Towards the end, my Sister and I were staying over at Mum and Dad’s regularly. I got talking to mum late one night, and she confided to me that she really worried about us all being upset when she died, and that she wouldn’t be there to comfort us. She probably didn’t realise it, but she had just dispensed another life lesson. Never face your fears alone, is something we should all take to heart. That she was thinking of her family in this her darkest hour, tells you all you need to know about the woman.

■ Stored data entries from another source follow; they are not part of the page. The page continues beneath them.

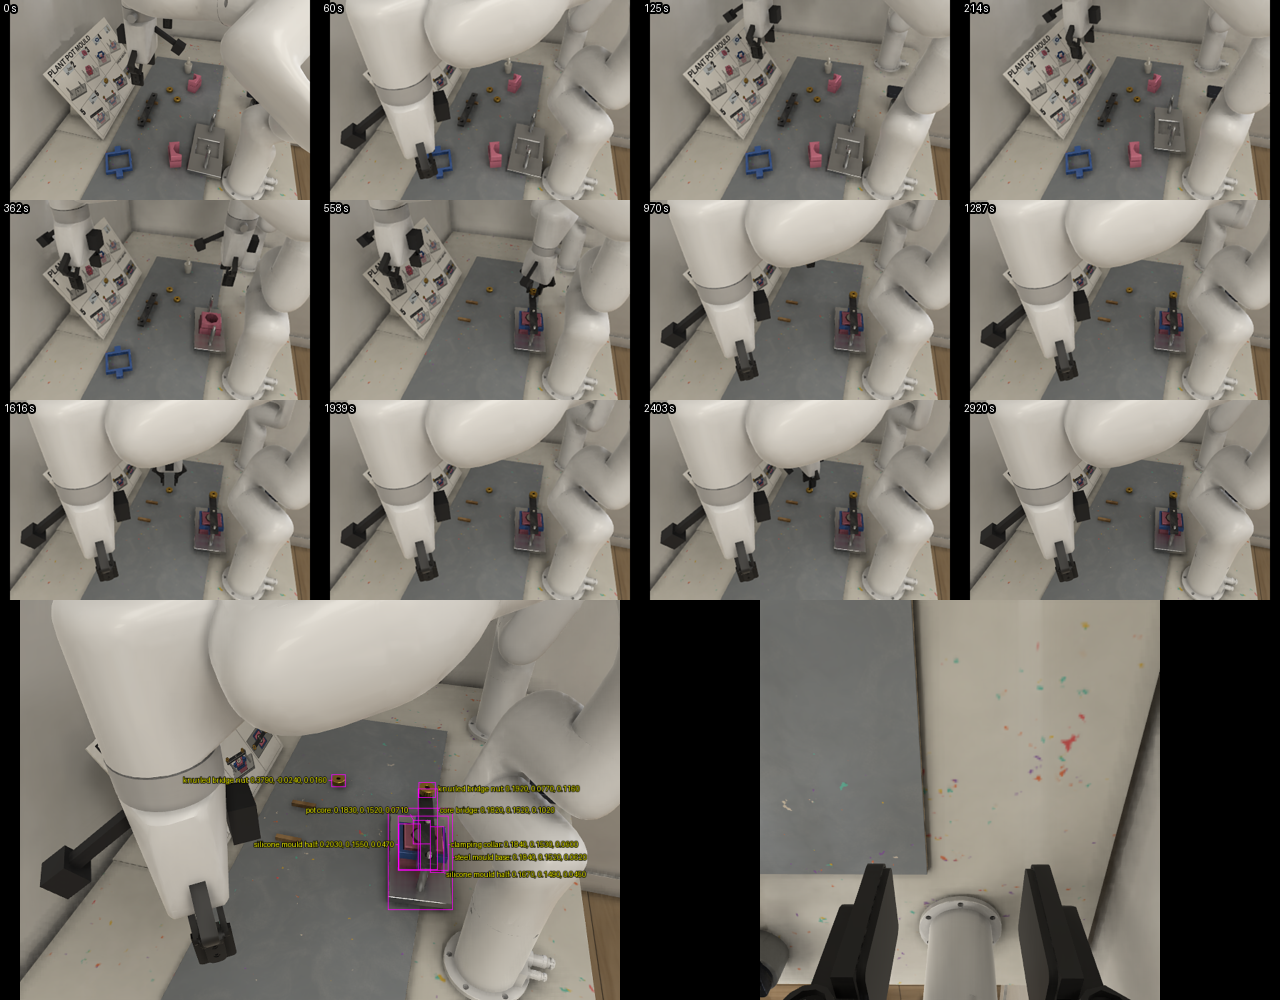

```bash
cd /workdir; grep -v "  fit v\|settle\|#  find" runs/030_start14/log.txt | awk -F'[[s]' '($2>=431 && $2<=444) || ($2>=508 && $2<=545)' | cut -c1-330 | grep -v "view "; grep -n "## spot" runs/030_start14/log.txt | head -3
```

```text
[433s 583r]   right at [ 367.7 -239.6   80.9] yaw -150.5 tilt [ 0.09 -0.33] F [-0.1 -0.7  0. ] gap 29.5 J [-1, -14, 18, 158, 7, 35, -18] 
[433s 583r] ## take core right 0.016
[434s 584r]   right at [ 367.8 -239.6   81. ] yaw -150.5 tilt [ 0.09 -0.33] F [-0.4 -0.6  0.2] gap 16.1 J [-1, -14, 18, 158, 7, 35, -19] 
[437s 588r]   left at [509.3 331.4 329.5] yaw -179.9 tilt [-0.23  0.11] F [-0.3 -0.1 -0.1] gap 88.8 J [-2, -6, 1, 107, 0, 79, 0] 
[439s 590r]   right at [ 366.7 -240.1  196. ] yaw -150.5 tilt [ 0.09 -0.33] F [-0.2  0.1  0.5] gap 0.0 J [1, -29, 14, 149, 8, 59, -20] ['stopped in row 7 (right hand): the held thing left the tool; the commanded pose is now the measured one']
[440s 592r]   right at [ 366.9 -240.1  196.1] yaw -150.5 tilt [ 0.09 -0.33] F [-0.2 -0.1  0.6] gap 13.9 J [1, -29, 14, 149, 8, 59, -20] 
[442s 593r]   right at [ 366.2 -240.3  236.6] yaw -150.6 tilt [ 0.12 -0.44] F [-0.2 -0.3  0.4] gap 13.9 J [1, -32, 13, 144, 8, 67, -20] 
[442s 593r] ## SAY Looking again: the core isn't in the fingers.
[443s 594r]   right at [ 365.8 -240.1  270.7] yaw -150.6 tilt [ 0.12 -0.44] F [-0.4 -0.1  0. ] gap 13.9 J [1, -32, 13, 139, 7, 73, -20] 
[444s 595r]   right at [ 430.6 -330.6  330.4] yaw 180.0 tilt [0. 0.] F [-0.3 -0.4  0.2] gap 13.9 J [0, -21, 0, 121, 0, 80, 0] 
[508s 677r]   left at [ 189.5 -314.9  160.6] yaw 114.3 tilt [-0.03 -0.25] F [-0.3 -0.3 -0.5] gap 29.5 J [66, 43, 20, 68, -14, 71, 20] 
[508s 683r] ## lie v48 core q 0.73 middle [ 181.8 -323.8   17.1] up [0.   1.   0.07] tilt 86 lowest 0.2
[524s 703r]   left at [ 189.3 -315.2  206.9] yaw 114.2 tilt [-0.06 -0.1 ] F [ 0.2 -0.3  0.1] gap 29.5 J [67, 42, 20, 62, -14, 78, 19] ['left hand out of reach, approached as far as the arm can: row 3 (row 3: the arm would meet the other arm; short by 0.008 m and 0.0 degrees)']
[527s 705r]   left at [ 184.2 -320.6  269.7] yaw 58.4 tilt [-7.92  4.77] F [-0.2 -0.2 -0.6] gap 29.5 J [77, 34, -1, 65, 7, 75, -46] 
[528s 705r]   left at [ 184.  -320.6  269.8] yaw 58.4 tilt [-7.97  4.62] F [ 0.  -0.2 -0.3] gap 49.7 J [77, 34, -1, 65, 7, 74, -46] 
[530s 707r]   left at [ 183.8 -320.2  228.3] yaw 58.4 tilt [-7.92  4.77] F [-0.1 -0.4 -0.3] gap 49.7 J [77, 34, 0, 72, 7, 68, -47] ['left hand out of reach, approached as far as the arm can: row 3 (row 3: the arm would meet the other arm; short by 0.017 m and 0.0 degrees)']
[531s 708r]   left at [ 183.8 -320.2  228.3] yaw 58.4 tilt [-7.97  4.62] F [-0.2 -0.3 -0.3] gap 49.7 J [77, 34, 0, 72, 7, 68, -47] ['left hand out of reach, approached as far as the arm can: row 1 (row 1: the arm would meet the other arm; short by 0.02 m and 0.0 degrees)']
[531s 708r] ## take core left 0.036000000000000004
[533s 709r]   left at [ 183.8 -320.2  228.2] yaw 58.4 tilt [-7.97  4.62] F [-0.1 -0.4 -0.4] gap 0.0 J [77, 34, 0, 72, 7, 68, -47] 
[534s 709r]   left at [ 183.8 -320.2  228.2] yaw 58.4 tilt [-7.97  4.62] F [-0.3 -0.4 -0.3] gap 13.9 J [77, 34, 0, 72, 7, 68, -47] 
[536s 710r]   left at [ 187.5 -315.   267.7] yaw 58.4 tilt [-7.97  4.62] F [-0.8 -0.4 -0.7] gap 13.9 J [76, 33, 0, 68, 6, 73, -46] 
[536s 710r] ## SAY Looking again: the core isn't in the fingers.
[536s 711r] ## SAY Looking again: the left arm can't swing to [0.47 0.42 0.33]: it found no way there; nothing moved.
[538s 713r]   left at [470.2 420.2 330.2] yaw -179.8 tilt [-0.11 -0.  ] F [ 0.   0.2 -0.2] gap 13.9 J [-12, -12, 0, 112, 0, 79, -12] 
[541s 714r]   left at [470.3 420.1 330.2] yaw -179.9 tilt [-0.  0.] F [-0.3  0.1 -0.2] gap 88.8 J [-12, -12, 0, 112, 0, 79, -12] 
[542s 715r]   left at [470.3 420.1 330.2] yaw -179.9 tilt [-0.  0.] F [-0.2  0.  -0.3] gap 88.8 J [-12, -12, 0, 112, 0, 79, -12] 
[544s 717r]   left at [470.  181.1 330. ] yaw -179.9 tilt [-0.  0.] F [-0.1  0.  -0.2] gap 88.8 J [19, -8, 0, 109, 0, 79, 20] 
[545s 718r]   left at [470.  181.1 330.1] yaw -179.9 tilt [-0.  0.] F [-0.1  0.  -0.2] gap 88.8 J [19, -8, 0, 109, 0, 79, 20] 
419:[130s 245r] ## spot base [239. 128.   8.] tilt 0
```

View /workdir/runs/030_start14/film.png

In her younger days, my Mothers’ New Years eve parties were the stuff of legend. They would go on until the small hours. A procession of neighbours, family and friends would parade through our house, and all were welcome. The music was loud, the refreshments were abundant, and the laughter still rings in my ears. Tonight’s ‘celebrations’ will be muted by comparison, but as this year fades from view, I will take those memories into the next, and carry hope in my heart that 2014 will be a better year.

Pauline Goulding 1948-2013 (A favourite picture of my Dad's)

To all of you, but especially my Sister, Father, and my Mum’s Sisters, I hope that 2014 brings you peace and happiness.